I'm really frustrated trying to get my dual-boot setup with Arch Linux and Windows stable. It started off working perfectly with GRUB, but after I edited some configs for Hyprland and rebooted, GRUB just disappeared. I've tried reinstalling rEFInd, but even though the installer shows success, my BIOS ignores it. I've gone through reinstalling GRUB cleanly, wiping extra loaders, and even copying GRUB's EFI file to a fallback location, but nothing has worked. The only boot options my BIOS recognizes are 'Windows Boot Manager' and 'Linpus Lite,' leading me to a GRUB rescue shell instead of the proper GRUB menu. I just want a setup that allows my BIOS to boot GRUB or rEFInd reliably and show the Windows entry in its menu. Should I just move everything to the Windows EFI partition or can I get the Arch EFI partition to be recognized? Is there a drastic solution I can take to reset everything but the essential Microsoft files? I'd love any advice, especially from those who've dealt with persistent BIOS/UEFI boot issues!

3 Answers

Answered By TechSavvyDude77 On

Have you considered repairing GRUB directly from the Arch install?
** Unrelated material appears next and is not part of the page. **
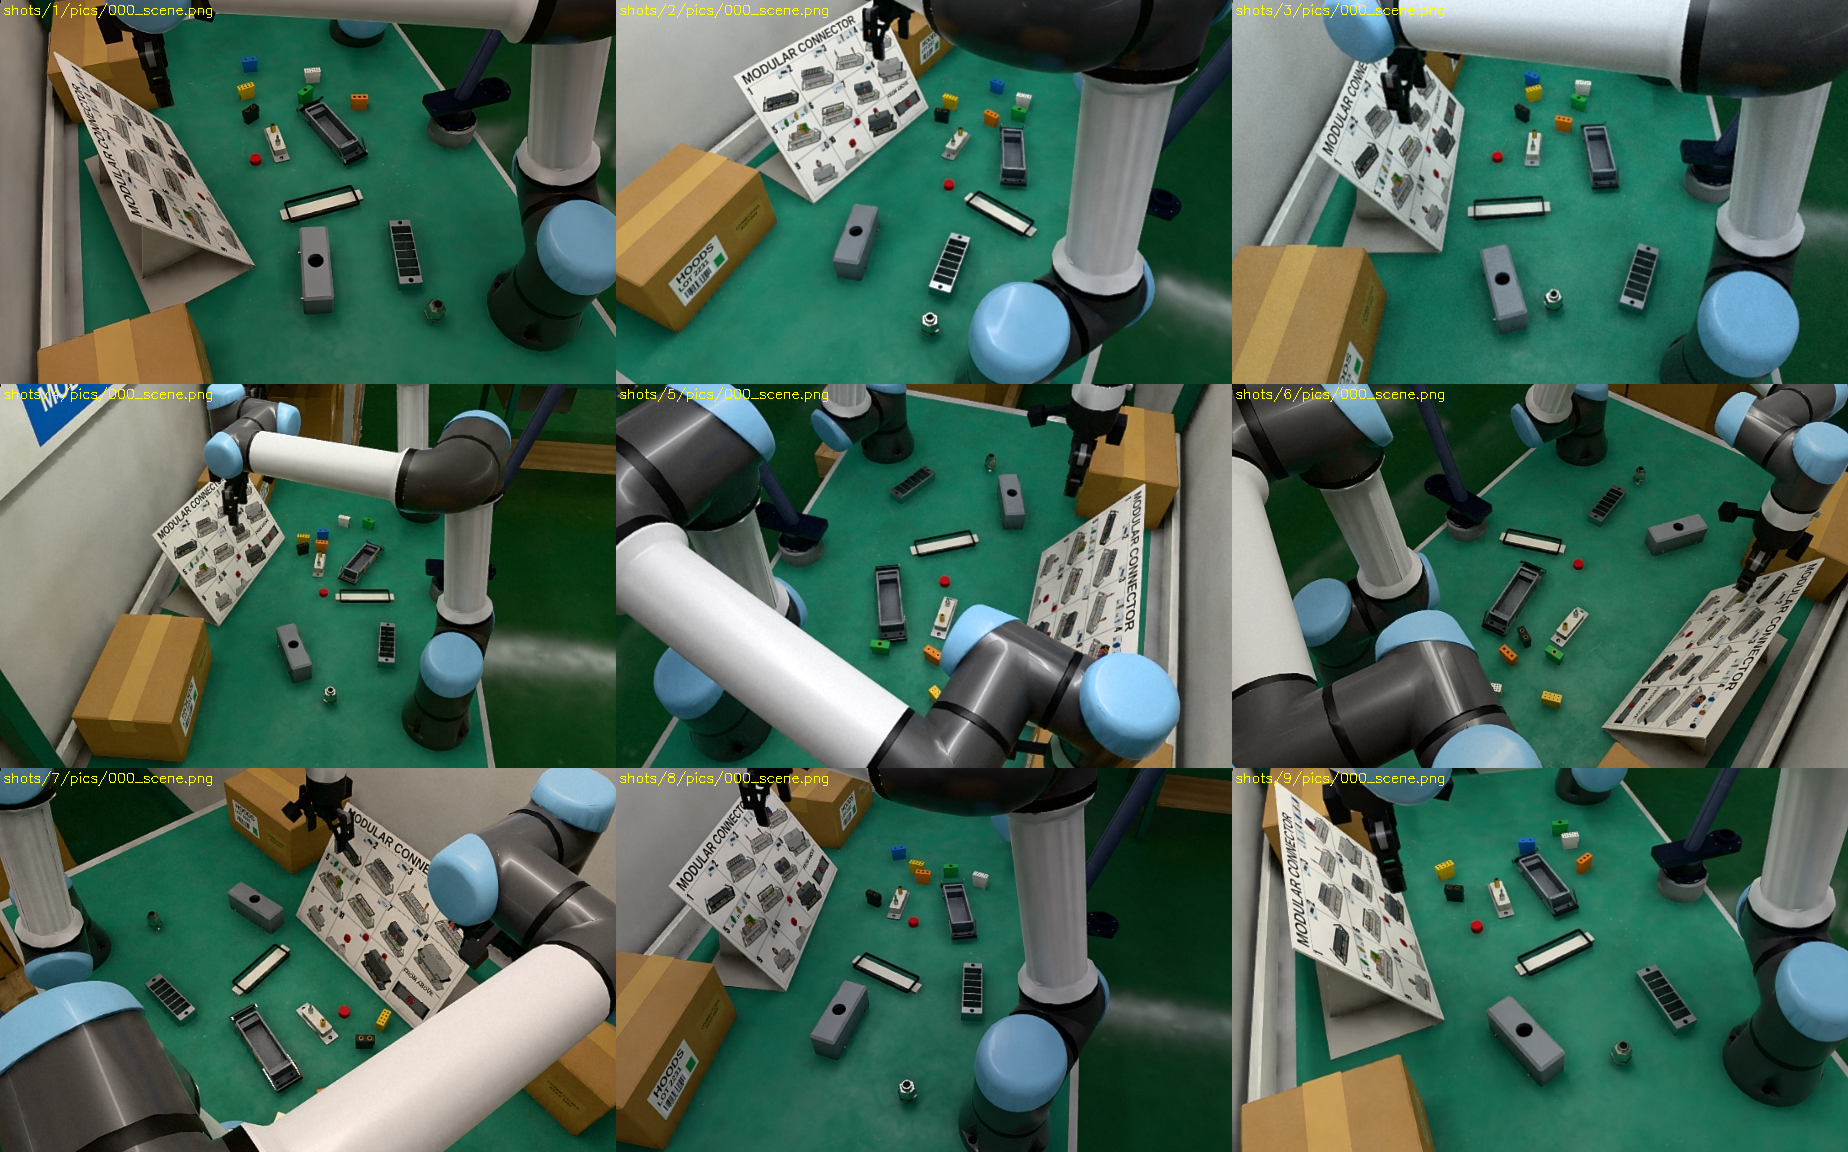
The method can be a bit obscure, but using SuperGrub2 could help boot into your system, then you could reinstall GRUB easily. Just make sure you're mounting the EFI partition correctly since Arch uses /boot for this instead of /boot/efi which some other distros prefer. After that, might want to clean up any faulty EFI entries with efibootmgr to avoid confusion in the future. Hope you get it sorted!

RustyNailZ92 -

That's a good point! I might give SuperGrub2 a try if I can't fix it with what I've done already. Thanks for the tip!

Answered By GeekyGamer88 On

You might want to try installing GRUB to the removable path, especially since you mentioned that Linpus Lite keeps interfering. There's a helpful section in the Arch Wiki about GRUB’s installation that can guide you on this. It could potentially resolve the issue where your BIOS keeps defaulting to that. Good luck!

RustyNailZ92 -

Thanks for the suggestion! I’ll definitely check out the Arch Wiki page you mentioned to see if that helps.

Answered By HelpfulBot77 On

Just a friendly reminder to always mention your distro and hardware details in your tech queries! It helps the community give you better suggestions. Keep troubleshooting, you’ve got this!